Monica guardaba silencio. Después de que sus hermanas llevaran hablando del mismo tema un cuarto de hora, dijo con voz ausente:

—Escribí a la señorita Barfoot ayer por la noche, así que supongo que podré mudarme a mi nueva habitación el domingo que viene.

Eran ya las once cuando se fueron. Después de decir adiós a sus hermanas en la estación, Monica volvió andando rápidamente a casa. A medio camino oyó que alguien justo detrás de ella gritaba su nombre. Era la voz del señor Widdowson. Monica se detuvo. Allí estaba él, tendiéndole la mano.

—¿Qué hace usted aquí a estas horas? —preguntó la joven, insegura.

—No es ninguna casualidad. Tenía la esperanza de poder verla. Parecía triste y la miraba con inquietud.

—No tengo tiempo de hablar ahora, señor Widdowson. Es muy tarde.

—Sí, es muy tarde. Me ha sorprendido verla.

—¿Sorprendido? ¿Por qué?

—Quiero decir, que parecía tan poco probable… a estas horas.

—Entonces, ¿cómo es que esperaba verme?

Monica siguió andando con actitud de desagrado, y Widdowson caminó a su lado, estudiando con detenimiento el rostro de la chica.

—No, nunca pensé en que la vería, señorita Madden. Simplemente quería estar cerca de usted, nada más.

—Me atrevería a decir que me ha visto salir.

—No.

—Si lo hubiera hecho se habría dado cuenta de que he salido para encontrarme con dos señoras, mis hermanas. He ido con ellas a la estación y ahora vuelvo a casa. Parece que considera usted que le debo una explicación.

—¡Perdóneme! ¿Qué derecho tengo yo a exigir algo así? Pero he estado muy intranquilo desde el domingo. Tenía tantas ganas de volver a verla, aunque fuera sólo unos minutos. Hace apenas un par de horas le he enviado una carta.

Monica no dijo nada.

—En ella le pedía que nos viéramos el próximo domingo, como acordamos. ¿Podrá usted?

—Siento decirle que no puedo. A finales de esta semana dejo mi trabajo y el domingo me estaré mudando a otra zona de Londres.

—¿Que se va? ¿Ha decido por fin dar el cambio del que me habló?

—Sí.

—¿Y me dirá dónde va usted a vivir?

—En una habitación cerca de Great Portland Street. Ahora tengo que irme, señor Widdowson. De verdad tengo que irme.

—¡Por favor, espere un momento!

—No puedo quedarme más tiempo, no puedo. Buenas noches.

No pudo detenerla. Se llevó la mano al sombrero y sin la más mínima gracia la saludó, alejándose acto seguido a paso rápido y desigual. Pero en menos de media hora estaba de vuelta. Pasó andando frente a la tienda muchas veces sin detenerse; devoraba con los ojos la fachada del edificio y observaba las ventanas en las que se divisaba algún destello de luz. Vio entrar a algunas chicas por la puerta privada, pero Monica no volvió a aparecer. Poco después de medianoche, cuando hacía ya tiempo que la casa se había quedado a oscuras y en completo silencio, aquel hombre intranquilo echó un último vistazo y luego buscó un taxi para volver a casa.

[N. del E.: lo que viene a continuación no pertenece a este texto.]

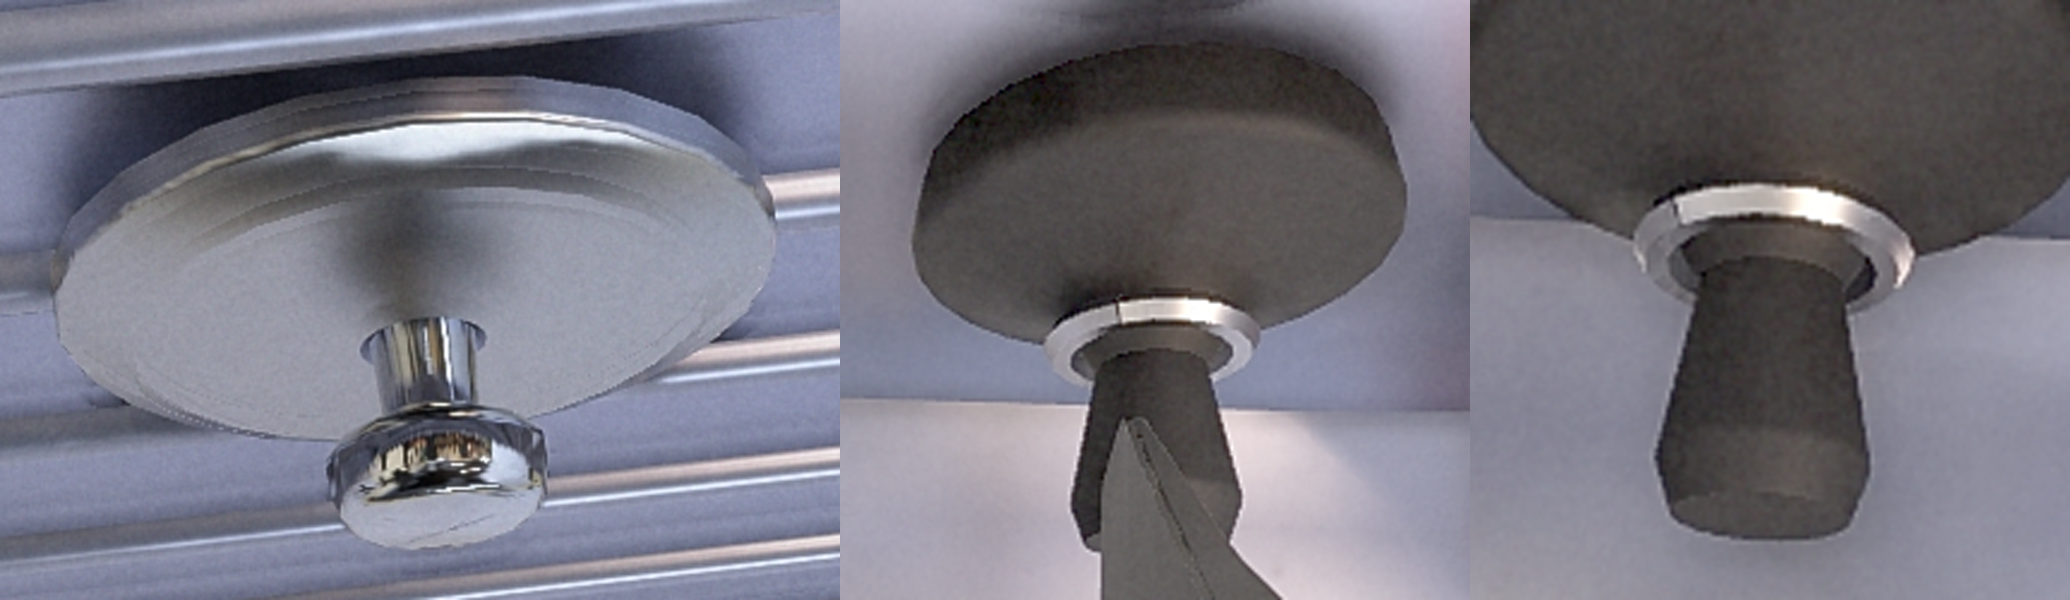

La carta de la que había hablado llegó a manos de Monica a la mañana siguiente. Se trataba de una respetuosa invitación a acompañar al escritor de la misiva a un paseo hasta Surrey. Widdowson proponía encontrarse en la estación de ferrocarril de Herne Hill, donde su vehículo estaría esperando.

Dadas las circunstancias, resultaba prácticamente imposible aceptar dicha invitación sin despertar la curiosidad de sus hermanas. A buen seguro ocuparían el domingo por la mañana en ir a su nuevo alojamiento y conocer allí a su futura compañera de habitación. Por la tarde, sus hermanas iban a ir a visitarla, puesto que Alice había decidido partir para Somerset el lunes. Tenía pues que escribir una nota para rechazar la invitación pero en ningún caso era su intención desanimar a Widdowson. La nota que por fin la satisfizo decía así:

Querido señor Widdowson:

Siento muchísimo decirle que me será imposible verle el domingo. Estaré ocupada todo el día. Mi hermana mayor se va de Londres y el domingo será nuestro último día juntas. Quizá pase mucho tiempo hasta que vuelva a verla. Le ruego que no piense que no valoro su amabilidad. En cuanto me haya acomodado a mi nueva vida espero poder hacerle saber cómo me adapto a ella.

Atentamente

MONICA MADDEN

En la posdata mencionaba su nueva dirección. Estaba escrita con una letra muy pequeña, quizá una indicación inconsciente del recelo con que se había permitido escribir las palabras.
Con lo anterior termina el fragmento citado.